4. 中川 翼、大高 麻紀子、中西 克彦、田中 かおり他職員一同:抑制(身体拘束)ゼロの達成とその継続~定山渓病院20年間の歩み~、A4版、全99ページ、2020年4月(希望される方はFAX:011-598-2079 中川 翼先生へご連絡ください)

 

田中 かおりさん、大高 麻紀子さんより

抑制廃止に取り組もうと思ったとき、障壁となるのは“医療安全の観点”です。
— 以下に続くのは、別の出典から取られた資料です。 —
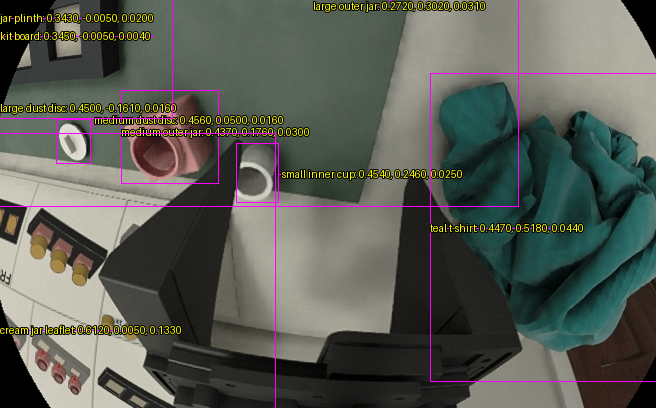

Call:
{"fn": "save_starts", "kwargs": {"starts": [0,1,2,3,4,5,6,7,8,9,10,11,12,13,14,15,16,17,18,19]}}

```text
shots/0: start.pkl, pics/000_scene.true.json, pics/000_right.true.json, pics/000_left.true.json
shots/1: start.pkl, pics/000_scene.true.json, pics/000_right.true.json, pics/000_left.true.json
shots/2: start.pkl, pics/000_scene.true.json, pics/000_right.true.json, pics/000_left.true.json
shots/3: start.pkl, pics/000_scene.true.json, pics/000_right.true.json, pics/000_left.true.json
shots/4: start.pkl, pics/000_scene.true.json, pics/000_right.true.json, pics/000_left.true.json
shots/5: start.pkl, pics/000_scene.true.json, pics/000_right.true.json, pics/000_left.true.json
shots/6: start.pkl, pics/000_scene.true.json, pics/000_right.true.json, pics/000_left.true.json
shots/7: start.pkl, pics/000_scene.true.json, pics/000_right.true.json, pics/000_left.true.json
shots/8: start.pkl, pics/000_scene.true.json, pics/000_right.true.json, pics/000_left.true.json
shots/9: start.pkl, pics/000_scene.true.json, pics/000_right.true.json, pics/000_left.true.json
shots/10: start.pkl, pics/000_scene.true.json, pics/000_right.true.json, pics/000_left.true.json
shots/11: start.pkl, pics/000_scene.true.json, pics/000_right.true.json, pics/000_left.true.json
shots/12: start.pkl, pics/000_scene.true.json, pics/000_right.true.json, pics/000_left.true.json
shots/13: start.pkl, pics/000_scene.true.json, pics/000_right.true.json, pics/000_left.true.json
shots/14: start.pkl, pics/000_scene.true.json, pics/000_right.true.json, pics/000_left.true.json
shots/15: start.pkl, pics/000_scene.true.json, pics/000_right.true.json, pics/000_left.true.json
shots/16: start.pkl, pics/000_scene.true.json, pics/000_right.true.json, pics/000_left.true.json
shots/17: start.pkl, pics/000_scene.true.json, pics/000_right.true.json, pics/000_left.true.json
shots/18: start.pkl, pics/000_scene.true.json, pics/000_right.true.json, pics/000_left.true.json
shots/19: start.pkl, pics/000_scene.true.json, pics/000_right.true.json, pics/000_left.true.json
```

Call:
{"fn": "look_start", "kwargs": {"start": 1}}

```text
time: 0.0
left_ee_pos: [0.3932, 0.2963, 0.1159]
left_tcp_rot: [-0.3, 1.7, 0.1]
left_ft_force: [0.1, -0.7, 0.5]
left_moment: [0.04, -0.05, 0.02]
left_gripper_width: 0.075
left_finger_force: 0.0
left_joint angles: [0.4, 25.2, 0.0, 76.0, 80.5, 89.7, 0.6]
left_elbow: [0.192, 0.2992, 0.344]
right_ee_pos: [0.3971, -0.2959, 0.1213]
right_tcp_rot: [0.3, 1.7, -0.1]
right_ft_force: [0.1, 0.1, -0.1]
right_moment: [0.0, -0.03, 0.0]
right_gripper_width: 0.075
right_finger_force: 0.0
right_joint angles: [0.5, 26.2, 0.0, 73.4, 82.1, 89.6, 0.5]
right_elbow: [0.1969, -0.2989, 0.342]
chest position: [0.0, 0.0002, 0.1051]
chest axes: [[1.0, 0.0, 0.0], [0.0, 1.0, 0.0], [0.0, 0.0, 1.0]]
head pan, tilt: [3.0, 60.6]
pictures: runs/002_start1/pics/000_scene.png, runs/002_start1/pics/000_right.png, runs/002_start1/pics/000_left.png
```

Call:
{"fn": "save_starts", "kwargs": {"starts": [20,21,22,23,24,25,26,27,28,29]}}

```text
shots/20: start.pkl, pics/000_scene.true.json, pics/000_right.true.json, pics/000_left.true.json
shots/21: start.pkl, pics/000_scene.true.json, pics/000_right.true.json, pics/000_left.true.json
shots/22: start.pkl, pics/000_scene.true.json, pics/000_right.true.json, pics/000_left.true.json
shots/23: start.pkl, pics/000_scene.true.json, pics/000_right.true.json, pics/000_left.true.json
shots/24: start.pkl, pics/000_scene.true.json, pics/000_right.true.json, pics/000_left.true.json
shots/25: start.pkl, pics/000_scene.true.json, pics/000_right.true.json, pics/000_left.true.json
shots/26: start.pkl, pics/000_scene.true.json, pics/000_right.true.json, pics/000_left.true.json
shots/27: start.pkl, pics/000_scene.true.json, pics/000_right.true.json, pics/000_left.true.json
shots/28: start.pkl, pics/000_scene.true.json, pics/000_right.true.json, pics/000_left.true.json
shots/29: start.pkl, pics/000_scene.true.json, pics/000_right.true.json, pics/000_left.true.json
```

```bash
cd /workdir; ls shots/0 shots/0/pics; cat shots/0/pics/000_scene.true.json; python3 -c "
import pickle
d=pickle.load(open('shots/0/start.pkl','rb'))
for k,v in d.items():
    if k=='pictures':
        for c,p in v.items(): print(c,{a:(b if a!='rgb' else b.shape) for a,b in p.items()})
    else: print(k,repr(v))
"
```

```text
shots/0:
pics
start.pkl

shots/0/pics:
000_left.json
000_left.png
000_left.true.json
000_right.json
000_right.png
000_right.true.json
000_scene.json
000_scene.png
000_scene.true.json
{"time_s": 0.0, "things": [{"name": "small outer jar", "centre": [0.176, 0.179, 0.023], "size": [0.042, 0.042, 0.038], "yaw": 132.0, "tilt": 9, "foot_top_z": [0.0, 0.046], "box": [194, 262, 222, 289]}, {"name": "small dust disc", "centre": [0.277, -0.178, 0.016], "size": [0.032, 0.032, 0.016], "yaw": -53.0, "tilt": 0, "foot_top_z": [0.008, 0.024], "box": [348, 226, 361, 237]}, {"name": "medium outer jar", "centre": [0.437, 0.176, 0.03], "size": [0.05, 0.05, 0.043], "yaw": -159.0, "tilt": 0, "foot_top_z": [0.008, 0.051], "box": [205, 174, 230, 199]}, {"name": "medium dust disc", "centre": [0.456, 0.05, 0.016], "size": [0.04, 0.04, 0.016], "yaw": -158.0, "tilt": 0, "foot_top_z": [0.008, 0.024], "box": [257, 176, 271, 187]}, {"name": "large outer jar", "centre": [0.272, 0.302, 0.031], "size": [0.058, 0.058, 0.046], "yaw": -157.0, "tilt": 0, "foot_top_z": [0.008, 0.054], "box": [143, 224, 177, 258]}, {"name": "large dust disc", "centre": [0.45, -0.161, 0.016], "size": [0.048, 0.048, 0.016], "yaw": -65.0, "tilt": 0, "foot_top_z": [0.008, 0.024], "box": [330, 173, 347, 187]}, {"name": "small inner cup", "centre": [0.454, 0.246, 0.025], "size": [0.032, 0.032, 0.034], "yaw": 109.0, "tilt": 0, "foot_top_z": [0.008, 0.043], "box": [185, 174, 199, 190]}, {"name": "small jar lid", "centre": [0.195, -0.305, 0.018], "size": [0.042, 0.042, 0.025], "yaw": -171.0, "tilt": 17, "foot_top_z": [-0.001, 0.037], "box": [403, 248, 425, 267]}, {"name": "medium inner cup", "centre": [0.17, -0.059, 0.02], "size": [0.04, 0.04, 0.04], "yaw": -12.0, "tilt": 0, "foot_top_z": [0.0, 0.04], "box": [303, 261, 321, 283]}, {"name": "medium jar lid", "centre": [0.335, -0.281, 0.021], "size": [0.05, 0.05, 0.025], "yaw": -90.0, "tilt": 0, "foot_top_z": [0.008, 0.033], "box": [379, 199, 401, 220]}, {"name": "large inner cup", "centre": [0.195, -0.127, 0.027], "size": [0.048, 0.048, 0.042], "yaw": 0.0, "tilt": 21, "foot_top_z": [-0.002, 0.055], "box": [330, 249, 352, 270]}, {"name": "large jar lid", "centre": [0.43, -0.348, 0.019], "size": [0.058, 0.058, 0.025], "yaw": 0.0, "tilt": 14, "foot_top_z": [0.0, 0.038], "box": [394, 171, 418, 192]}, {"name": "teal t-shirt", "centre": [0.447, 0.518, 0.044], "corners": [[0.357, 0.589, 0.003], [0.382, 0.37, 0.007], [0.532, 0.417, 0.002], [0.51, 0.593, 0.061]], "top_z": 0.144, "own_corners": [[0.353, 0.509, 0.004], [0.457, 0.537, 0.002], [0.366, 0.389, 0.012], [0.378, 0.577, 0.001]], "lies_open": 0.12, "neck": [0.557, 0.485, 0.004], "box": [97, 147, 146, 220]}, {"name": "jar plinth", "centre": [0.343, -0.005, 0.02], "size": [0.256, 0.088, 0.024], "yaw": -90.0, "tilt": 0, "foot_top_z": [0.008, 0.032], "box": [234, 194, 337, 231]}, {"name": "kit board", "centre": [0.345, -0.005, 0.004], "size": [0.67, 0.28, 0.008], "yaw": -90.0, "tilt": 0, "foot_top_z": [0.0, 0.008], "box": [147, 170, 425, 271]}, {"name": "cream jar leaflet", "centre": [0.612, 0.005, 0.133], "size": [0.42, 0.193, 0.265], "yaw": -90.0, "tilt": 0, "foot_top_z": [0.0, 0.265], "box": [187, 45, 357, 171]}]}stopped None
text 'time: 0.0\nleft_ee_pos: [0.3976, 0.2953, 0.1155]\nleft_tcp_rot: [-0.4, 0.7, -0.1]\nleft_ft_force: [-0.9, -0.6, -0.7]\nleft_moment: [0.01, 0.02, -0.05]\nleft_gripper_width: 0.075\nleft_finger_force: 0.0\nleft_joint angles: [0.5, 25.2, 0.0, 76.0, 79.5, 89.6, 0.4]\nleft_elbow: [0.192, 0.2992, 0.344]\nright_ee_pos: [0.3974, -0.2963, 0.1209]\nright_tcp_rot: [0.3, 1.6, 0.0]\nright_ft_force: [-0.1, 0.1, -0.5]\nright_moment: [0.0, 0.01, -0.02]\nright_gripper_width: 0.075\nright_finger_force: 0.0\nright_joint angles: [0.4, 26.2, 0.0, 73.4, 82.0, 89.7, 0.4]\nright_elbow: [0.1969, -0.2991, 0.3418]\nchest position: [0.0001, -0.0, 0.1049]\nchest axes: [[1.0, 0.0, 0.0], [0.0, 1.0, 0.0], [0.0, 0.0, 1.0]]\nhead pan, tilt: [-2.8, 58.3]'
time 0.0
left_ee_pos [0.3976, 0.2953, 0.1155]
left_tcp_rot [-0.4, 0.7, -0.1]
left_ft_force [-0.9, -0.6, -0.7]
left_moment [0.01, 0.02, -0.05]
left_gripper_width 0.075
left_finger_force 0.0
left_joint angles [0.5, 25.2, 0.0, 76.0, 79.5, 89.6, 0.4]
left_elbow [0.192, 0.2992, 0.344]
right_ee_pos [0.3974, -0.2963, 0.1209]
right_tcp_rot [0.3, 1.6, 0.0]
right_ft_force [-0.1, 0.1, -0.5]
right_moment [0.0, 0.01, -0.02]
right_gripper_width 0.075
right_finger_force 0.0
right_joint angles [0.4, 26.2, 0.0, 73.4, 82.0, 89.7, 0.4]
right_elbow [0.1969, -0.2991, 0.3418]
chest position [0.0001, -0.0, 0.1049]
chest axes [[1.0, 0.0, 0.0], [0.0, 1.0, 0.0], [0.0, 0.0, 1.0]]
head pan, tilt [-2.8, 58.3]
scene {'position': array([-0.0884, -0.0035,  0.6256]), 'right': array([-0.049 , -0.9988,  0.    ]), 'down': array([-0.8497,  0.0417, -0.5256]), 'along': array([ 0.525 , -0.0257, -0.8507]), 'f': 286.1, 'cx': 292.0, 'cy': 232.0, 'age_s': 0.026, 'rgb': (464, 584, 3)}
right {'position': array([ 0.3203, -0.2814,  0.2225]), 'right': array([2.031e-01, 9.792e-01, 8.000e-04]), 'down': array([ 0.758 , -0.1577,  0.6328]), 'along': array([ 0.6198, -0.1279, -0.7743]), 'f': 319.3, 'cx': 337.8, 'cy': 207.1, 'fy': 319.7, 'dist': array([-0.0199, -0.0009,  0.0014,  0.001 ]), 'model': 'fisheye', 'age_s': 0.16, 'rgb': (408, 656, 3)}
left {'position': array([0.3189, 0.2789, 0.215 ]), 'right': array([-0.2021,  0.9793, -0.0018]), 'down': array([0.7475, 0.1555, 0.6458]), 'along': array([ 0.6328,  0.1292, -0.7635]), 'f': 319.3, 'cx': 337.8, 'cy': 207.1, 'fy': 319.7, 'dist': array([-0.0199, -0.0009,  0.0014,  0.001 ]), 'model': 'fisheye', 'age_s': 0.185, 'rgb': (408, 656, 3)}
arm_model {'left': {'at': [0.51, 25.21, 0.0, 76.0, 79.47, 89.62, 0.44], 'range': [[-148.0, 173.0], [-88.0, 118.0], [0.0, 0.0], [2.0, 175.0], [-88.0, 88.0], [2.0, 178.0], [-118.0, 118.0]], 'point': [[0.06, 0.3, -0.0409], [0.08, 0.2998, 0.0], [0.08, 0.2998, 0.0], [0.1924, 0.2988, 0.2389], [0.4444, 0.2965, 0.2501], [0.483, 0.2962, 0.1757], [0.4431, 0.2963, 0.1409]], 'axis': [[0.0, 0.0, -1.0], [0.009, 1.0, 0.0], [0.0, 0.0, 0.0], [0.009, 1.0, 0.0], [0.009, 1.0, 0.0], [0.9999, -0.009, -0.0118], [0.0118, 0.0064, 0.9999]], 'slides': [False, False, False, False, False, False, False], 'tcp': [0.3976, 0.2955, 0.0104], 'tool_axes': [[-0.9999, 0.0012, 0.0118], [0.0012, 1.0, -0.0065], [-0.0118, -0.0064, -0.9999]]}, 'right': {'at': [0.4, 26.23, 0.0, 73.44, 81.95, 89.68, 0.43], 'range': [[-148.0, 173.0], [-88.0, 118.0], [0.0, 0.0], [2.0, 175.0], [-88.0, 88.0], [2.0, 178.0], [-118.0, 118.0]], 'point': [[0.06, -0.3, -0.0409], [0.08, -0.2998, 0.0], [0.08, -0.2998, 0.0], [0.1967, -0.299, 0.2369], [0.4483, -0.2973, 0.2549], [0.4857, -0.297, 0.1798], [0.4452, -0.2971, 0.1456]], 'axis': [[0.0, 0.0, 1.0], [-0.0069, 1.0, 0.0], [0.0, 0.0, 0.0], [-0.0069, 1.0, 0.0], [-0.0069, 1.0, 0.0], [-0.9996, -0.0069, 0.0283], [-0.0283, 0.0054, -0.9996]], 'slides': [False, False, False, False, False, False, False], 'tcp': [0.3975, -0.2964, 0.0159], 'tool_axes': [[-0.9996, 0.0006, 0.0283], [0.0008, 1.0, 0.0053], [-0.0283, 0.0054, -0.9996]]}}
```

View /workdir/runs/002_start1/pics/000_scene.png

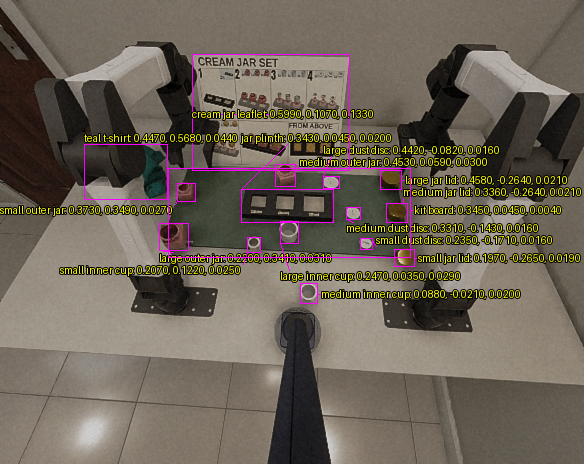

患者さんを抑制しないことで転倒や転落のリスクが上がるのではないか、管を抜いてしまい命に関わる状況が起こりうるのではないか、と考えるのは現場で働く者として当然のことかもしれません。これが、抑制廃止に踏み出せない理由なのだと思います。

しかし、私たちがこれまで抑制廃止に取り組み、実現したように、どの病院でも抑制廃止を叶えられる可能性はあるのです。たとえば自由に動いてしまう患者さんに対して真っ先に“縛る”と考えるのではなく、人は皆本来歩くのだから、転んだときにけがをしないように環境を整えよう、という発想に切り替える。そのような1つ1つの発想の転換が、抑制廃止の実践につながります。どうか諦めずに、抑制廃止を叶えていただきたいです。